College group WCG (formerly Warwickshire College Group) which currently offers the digital T Level, welcomed the new funding.

“We have a firm belief that the qualifications will be integral to the success of the future economy, locally, regionally and nationally,” said Angela Joyce, CEO of WCG.

“These are qualifications designed to generate the skilled workforce of the future,” she continued.

However the new qualification hasn’t been widely trialled, leading some to offer caveated support.

“I think there are risks to the big switch off as T Levels are not yet proven and have operated only at a relatively small scale so far,” said Becci Newton, director of public policy research at the Institute for Employment Studies, who recently led the evaluation of the T Level industry placement pilot.

In the pilot, Newton found industry placements gave some young people valuable connections to an employer, however employers had to be willing to put in the effort to make the placement immersive and progressive. 

The study found that when the placements gave young people the opportunity to learn to do something, repeat it without supervision and then move onto next tasks, they could be really valuable. However there is a risk that some employers could lock learners into delivering repetitive tasks that don’t develop their skill sets. 

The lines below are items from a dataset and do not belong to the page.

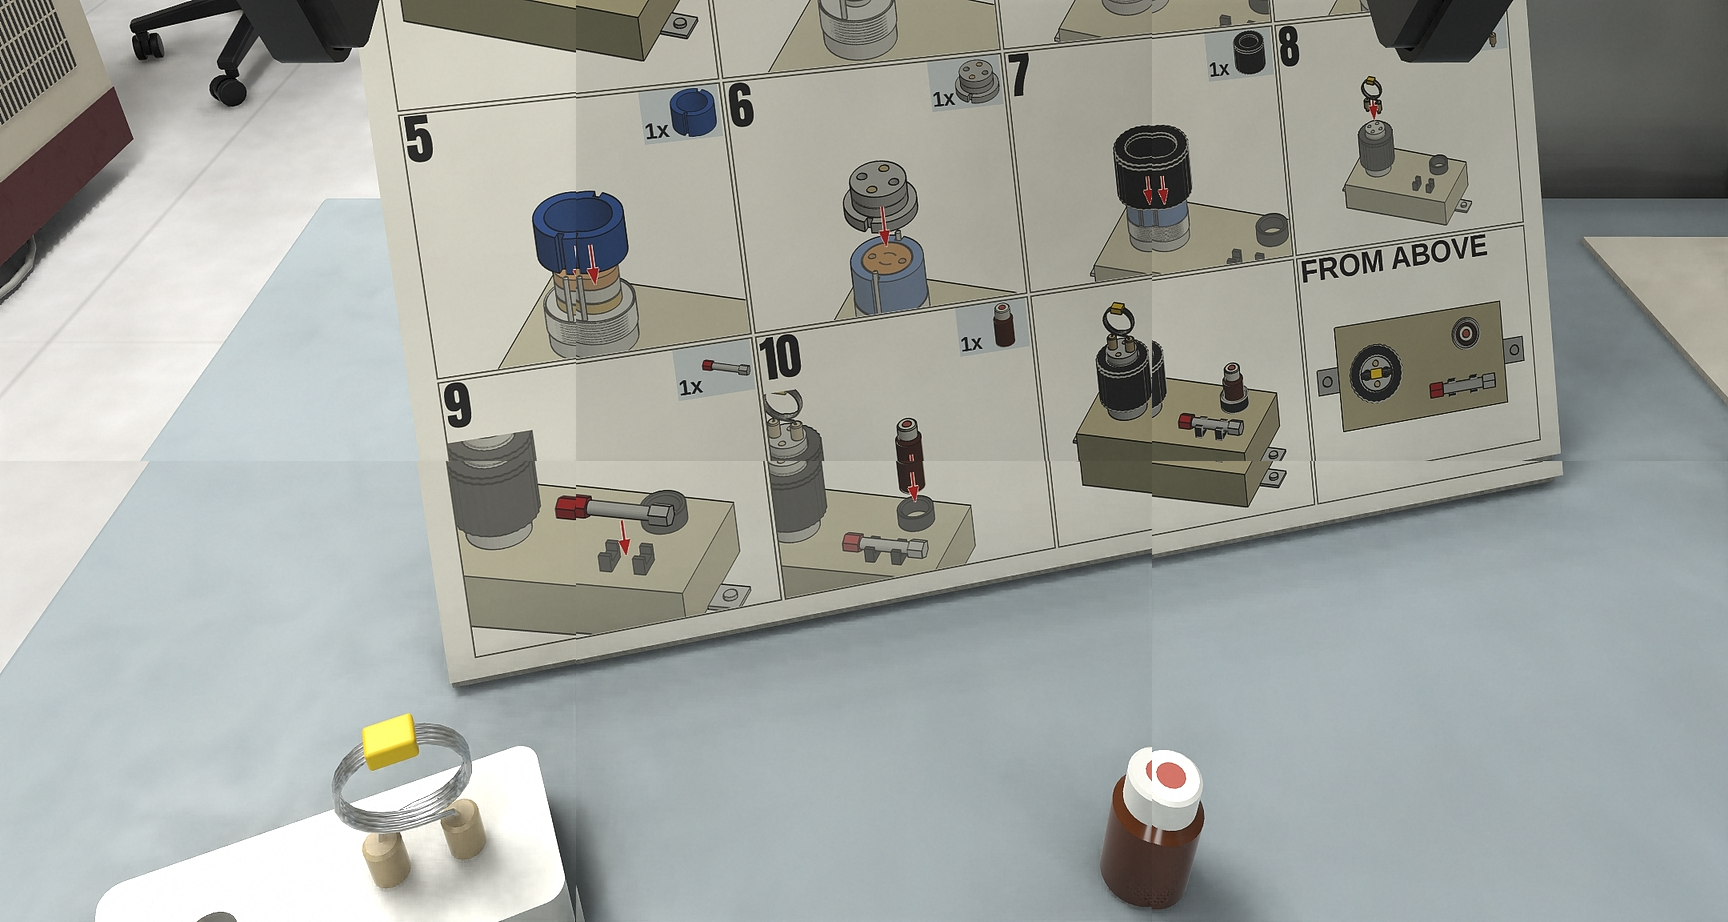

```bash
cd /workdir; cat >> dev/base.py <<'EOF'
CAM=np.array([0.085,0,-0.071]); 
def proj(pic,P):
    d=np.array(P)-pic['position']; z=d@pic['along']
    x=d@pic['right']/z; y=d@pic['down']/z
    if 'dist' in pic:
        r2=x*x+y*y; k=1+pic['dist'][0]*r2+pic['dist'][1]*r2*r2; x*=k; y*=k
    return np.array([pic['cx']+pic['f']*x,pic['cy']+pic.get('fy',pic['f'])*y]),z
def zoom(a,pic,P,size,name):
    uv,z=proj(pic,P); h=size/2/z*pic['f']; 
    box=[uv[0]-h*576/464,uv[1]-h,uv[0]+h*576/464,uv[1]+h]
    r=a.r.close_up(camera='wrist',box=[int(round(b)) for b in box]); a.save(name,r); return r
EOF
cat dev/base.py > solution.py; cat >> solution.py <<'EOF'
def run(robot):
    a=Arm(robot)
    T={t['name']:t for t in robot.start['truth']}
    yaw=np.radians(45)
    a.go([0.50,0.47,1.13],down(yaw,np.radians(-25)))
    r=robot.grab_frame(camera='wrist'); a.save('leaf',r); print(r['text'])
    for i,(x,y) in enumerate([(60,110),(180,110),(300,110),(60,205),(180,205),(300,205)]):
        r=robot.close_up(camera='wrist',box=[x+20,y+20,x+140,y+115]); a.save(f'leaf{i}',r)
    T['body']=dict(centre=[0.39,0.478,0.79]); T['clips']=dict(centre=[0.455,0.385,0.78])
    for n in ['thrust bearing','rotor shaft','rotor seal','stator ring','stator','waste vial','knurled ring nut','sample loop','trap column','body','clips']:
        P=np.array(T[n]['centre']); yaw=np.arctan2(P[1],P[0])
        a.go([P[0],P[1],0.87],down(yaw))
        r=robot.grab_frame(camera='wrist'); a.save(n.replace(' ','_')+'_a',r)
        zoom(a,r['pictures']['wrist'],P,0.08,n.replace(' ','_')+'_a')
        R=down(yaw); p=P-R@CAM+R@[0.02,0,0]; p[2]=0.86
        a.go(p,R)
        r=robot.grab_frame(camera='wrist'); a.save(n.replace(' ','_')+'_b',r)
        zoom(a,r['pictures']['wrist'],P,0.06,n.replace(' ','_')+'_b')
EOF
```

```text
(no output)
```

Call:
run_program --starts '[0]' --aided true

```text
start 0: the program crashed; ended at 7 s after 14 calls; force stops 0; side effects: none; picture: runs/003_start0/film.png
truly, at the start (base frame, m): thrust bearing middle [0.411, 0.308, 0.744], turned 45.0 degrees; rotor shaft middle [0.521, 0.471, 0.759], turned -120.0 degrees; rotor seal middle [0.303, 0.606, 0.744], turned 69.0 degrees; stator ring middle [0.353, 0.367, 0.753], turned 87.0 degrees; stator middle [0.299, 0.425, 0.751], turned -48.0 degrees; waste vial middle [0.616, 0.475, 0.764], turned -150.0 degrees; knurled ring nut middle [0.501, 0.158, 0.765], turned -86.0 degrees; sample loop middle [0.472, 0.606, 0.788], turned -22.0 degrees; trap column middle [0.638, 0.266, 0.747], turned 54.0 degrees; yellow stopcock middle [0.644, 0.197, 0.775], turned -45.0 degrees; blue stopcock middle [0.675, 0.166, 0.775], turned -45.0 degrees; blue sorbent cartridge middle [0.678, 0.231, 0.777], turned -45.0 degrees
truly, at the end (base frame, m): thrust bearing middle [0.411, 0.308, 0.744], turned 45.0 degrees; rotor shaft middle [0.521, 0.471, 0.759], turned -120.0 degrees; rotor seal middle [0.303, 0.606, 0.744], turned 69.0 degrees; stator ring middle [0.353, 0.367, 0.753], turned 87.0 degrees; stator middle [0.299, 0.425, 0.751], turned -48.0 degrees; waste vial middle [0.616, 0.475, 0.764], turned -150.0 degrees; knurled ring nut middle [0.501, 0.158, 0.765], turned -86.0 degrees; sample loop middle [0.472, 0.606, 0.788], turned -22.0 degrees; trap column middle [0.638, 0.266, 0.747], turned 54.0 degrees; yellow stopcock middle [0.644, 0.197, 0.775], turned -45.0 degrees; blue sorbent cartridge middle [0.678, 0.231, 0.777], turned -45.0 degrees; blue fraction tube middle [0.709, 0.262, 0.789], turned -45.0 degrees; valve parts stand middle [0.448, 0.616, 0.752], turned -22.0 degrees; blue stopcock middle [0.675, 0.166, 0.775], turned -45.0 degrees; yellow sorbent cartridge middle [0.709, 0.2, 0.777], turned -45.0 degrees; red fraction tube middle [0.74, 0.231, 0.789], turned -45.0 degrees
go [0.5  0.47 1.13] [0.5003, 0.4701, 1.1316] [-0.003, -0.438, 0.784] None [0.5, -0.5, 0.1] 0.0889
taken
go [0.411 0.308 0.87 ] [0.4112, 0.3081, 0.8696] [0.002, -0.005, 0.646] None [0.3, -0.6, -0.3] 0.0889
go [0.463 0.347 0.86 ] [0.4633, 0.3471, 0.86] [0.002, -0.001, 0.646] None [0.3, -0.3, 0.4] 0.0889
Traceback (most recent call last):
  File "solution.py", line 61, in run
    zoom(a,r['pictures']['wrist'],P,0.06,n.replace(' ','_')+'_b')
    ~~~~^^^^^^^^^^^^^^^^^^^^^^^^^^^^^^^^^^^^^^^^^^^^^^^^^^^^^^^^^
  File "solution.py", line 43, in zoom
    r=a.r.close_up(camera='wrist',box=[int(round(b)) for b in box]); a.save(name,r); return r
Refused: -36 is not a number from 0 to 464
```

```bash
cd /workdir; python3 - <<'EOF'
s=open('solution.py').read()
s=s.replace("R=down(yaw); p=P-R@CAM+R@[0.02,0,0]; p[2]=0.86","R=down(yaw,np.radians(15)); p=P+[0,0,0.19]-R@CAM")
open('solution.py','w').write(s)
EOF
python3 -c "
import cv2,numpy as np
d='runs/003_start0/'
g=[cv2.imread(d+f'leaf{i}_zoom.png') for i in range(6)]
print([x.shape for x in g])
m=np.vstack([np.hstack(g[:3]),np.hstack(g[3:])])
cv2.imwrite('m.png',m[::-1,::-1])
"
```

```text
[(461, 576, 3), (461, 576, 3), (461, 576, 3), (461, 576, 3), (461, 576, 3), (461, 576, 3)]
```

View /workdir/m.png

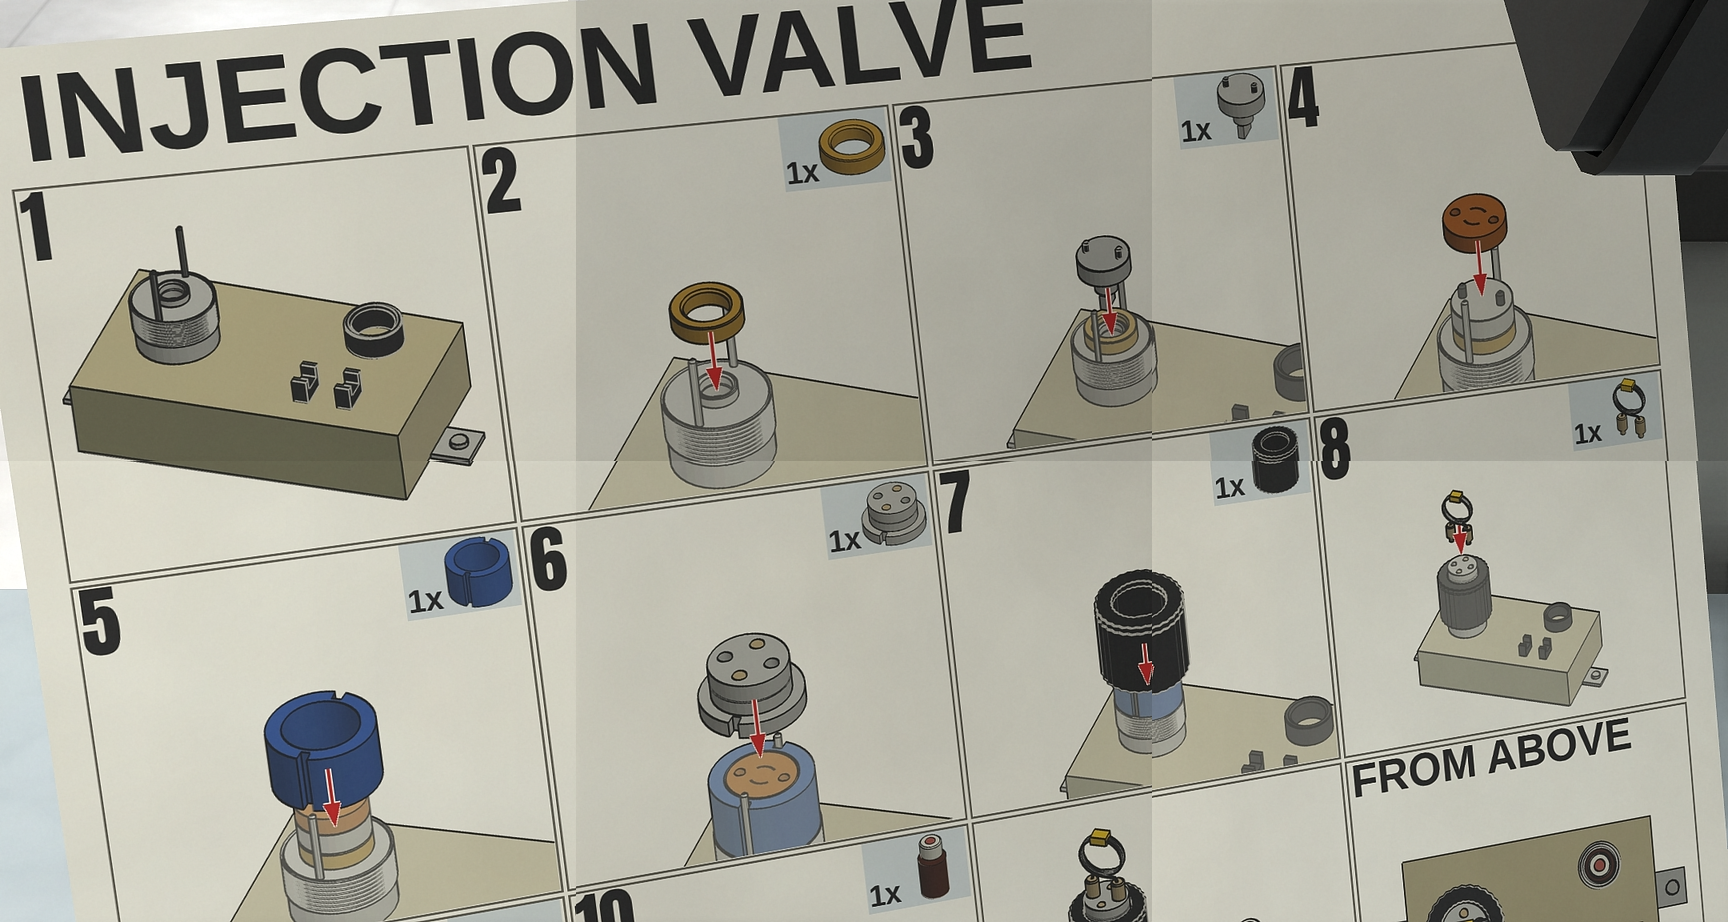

T Levels require students to specialise quite early, which will “likely suit some,” she explained, however she also questioned whether “having to make the specific choice of one big, fat qualification at this age will suit all young people.”

“They should gain transferable skills if that choice isn’t the right one but their route will not be as straightforward as A Level learners.” 

Newton also cautioned that “taking the placement, studying alongside and perhaps holding down a part-time job and/or caring commitment was heavy going on some already disadvantaged students.”

T Levels have also been criticised for replacing BTECs, (Business and Technology Education Council), which provide practical, hands-on experience in subjects such as business or animal management. 
Funding for other current post-GCSE options, including most BTECs, will be removed by 2025.